Des dizaines d’années plus tard, cette expérience précoce continue de modeler la façon dont
Catherine aborde le travail social. Pendant plus de 40 ans de pratique (à titre de
clinicienne, éducatrice, leader et conseillère), elle est demeurée convaincue que
le véritable soutien commence par la présence.
Une grande partie du travail de Catherine a consisté à appuyer des personnes et des familles
face à la mort, à la fin de vie et au deuil — des situations que de nombreuses travailleuses
et nombreux travailleurs sociaux rencontrent dans leurs milieux de travail, mais pour
lesquelles ils se sentent souvent mal préparés. Pour Catherine, la difficulté n’est pas
seulement une question de compétences ou de connaissances, mais bien de la manière
d’être auprès des gens dans des moments de profonde vulnérabilité.

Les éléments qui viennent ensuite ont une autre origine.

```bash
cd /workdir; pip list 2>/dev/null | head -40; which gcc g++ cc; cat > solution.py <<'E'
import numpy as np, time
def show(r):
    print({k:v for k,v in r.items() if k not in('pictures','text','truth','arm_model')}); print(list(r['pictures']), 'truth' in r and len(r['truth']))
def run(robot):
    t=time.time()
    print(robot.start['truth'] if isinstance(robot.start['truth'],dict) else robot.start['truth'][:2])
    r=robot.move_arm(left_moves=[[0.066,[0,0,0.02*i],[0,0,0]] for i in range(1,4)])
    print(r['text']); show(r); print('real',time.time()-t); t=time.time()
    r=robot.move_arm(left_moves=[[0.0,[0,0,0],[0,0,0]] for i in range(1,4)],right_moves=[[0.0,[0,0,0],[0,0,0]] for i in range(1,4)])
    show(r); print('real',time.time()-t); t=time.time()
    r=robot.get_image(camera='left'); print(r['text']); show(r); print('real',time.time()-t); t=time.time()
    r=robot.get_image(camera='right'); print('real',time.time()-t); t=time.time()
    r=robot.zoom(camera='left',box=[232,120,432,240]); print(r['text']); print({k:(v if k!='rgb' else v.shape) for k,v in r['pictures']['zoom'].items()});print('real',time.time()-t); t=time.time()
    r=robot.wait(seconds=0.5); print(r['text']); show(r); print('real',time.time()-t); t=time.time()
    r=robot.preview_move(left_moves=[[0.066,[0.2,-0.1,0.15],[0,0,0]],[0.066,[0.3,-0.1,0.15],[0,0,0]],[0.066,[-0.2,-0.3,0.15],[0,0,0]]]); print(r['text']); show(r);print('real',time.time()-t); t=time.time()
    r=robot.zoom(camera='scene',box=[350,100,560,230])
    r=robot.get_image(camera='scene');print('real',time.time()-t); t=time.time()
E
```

« Je crois que le plus beau cadeau que nous pouvons faire à nos clients est celui de la présence. »
Cette perspective a guidé son travail clinique, son enseignement et sa collaboration
de longue date avec l’équipe du perfectionnement professionnel de l’ATTSO. Grâce à cela,
Catherine a contribué à la conception de cours sur le counseling adapté à la culture en
matière de deuil, de soins palliatifs et de lutte contre le racisme anti-asiatique —
attirant l’attention sur les façons dont la culture, la famille, la migration et le racisme
influent sur les expériences liées à la maladie et à la perte.
L’enseignement de Catherine souligne que l’on ne vit jamais le deuil en vase clos.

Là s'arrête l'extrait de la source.